Would they still be able to play with their grandchildren? How much time would they have to spend in a rehabilitation clinic? How independent would they be able to be?
“There were no data to answer them,” Iwashyna recalls. “At the time, much of critical care medicine used inpatient mortality as its only outcome—either you died, or you were discharged alive. The prevailing narrative was that either patients died or they got better. I just didn’t buy that.”
When Iwashyna began examining what happens to patients after they are released from the ICU, he found that lasting impacts were quite common. Driven by an increasing conviction that the distinction between social programs and health programs was unproductive, he has since dedicated his career to finding ways to think about social and health safety net integration for patients to improve long-term health outcomes.
Iwashyna joins Johns Hopkins University as a Bloomberg Distinguished Professor of Social Science and Justice in Medicine. He holds primary appointments in the Division of Pulmonary and Critical Care Medicine in the School of Medicine and the Department of Health Policy and Management in the Bloomberg School of Public Health. He is also part of the Knowledge to Action and the Business of Health cluster, part of the second phase of the BDP program, which will double the total number of Bloomberg Distinguished Professors to 100. These faculty-developed interdisciplinary clusters will recruit new BDPs and junior faculty members to Johns Hopkins to conduct transformational research in 10 crucial fields.
A shift in focus
The combination of intellectual curiosity and desire for effecting change has been a guiding thread through much of Iwashyna’s life. Early in his academic career as a pre-med student, a friend recommended he read William Julius Wilson’s The Truly Disadvantaged and Douglas Massey and Nancy Denton’s American Apartheid. There he found the logic and scientific rigor he enjoyed in his molecular biology studies applied to systemic racism and equity, issues he felt passionate about. The books inspired a shift in his academic focus—he added health policy courses in addition to neuroscience studies and would go on in graduate school to study questions such as how neighborhood segregation or integration impacted the provision of bystander CPR, or why people who are married tend to live longer.

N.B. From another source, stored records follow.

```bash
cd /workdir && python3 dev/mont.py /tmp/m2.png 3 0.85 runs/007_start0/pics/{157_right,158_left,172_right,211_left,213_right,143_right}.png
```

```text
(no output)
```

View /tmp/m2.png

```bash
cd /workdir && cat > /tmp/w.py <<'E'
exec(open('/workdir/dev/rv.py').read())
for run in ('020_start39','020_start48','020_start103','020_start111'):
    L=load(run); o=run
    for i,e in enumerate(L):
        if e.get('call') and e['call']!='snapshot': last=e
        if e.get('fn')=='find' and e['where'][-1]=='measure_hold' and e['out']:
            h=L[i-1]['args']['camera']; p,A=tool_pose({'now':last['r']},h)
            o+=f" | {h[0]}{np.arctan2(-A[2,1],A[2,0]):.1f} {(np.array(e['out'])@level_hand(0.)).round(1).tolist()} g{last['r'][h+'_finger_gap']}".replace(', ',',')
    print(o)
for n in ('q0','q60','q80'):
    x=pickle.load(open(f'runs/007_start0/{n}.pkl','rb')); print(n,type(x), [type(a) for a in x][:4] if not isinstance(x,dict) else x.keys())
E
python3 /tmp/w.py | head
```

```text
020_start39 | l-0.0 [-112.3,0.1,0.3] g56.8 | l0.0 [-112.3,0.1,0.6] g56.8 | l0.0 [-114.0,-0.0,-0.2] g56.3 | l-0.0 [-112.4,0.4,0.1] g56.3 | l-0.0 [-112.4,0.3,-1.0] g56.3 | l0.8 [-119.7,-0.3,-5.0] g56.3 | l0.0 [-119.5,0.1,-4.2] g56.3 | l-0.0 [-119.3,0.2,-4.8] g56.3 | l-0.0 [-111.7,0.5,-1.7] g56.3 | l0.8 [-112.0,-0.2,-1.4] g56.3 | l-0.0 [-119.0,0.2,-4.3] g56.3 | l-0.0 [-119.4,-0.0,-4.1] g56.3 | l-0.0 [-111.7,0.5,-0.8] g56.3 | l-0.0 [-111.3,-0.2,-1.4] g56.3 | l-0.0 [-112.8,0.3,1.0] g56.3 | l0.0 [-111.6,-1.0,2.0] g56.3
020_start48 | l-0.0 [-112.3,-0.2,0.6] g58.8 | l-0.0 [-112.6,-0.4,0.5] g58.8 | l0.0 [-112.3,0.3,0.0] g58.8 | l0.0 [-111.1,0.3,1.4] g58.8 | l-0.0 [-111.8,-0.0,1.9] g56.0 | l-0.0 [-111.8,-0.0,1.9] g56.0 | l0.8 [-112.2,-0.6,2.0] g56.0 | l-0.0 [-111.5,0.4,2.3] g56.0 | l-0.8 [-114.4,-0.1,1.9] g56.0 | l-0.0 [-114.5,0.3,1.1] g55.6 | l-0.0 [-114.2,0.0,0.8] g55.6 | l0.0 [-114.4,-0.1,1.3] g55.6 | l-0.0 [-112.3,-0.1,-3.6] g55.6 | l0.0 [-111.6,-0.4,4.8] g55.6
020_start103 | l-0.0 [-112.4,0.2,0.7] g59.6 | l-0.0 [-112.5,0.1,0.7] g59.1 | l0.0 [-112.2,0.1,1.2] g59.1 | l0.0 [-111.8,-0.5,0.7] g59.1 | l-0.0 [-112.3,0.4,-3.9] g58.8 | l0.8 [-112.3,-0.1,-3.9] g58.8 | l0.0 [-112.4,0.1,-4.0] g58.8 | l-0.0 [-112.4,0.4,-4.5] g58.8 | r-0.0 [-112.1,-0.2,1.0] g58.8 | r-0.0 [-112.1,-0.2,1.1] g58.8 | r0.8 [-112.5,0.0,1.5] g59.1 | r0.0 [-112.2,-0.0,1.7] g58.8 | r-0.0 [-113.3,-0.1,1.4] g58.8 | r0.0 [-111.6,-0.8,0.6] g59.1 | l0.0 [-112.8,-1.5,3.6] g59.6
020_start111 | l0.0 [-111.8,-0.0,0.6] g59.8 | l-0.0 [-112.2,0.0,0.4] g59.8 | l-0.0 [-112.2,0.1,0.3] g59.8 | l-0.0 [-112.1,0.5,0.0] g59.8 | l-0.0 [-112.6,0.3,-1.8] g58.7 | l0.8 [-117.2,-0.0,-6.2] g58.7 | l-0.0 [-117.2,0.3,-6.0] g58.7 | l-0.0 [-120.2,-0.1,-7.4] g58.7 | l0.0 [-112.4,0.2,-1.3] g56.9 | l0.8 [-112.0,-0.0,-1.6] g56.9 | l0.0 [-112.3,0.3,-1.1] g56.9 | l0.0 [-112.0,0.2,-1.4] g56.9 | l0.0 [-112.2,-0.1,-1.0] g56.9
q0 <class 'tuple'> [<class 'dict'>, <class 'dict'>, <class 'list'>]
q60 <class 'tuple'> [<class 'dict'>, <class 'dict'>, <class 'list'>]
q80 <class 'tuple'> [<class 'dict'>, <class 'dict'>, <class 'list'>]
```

Iwashyna, now a critical care physician and health services researcher, aims to improve health outcomes and quality of life for survivors of critical illness. He is interested in the ways in which a patient’s environment influences the effectiveness of the care that a patient receives, as well as how critical illness impacts the patient’s life course. His innovative research has provided evidence of the long-term impact of severe acute infections in the United States, showing that patients who survive sepsis often have enduring cognitive and functional deficits that last for years and result in difficulties completing basic activities in daily living, and that survivors are at higher risk for re-admission to the hospital and death.
Iwashyna has worked with an international coalition to reframe advice on inpatient treatment of sepsis to incorporate explicit discussions of supporting family members and including neighborhood context and financial resources as key components in recovery, as well as to redefine recovery not just as the absence of death, but rather as care to minimize risks of long-term disability and that considers the patient’s wishes and personal values.
“My social science background helped me hear these conversations in the ICU and learn from them,” Iwashyna says. “And my medical background let me hear them in a way that’s biologically nuanced and have the urgency to meet them. And then social science helps me address them.”
Inequity in COVID-19 care
This combination of areas of expertise and his methodological and clinical credibility proved immensely valuable as Iwashyna and colleagues rebuilt their hospital structure during the initial outbreak of COVID-19. Iwashyna helped stand up the COVID-19 unit at the University of Michigan and the Department of Veteran Affairs Ann Arbor Healthcare System, developing and co-leading a governance structure for implementing scarce resource allocation and working with engineers to assess the clinician safety of various oxygen delivery devices, in addition to treating patients in the ICU.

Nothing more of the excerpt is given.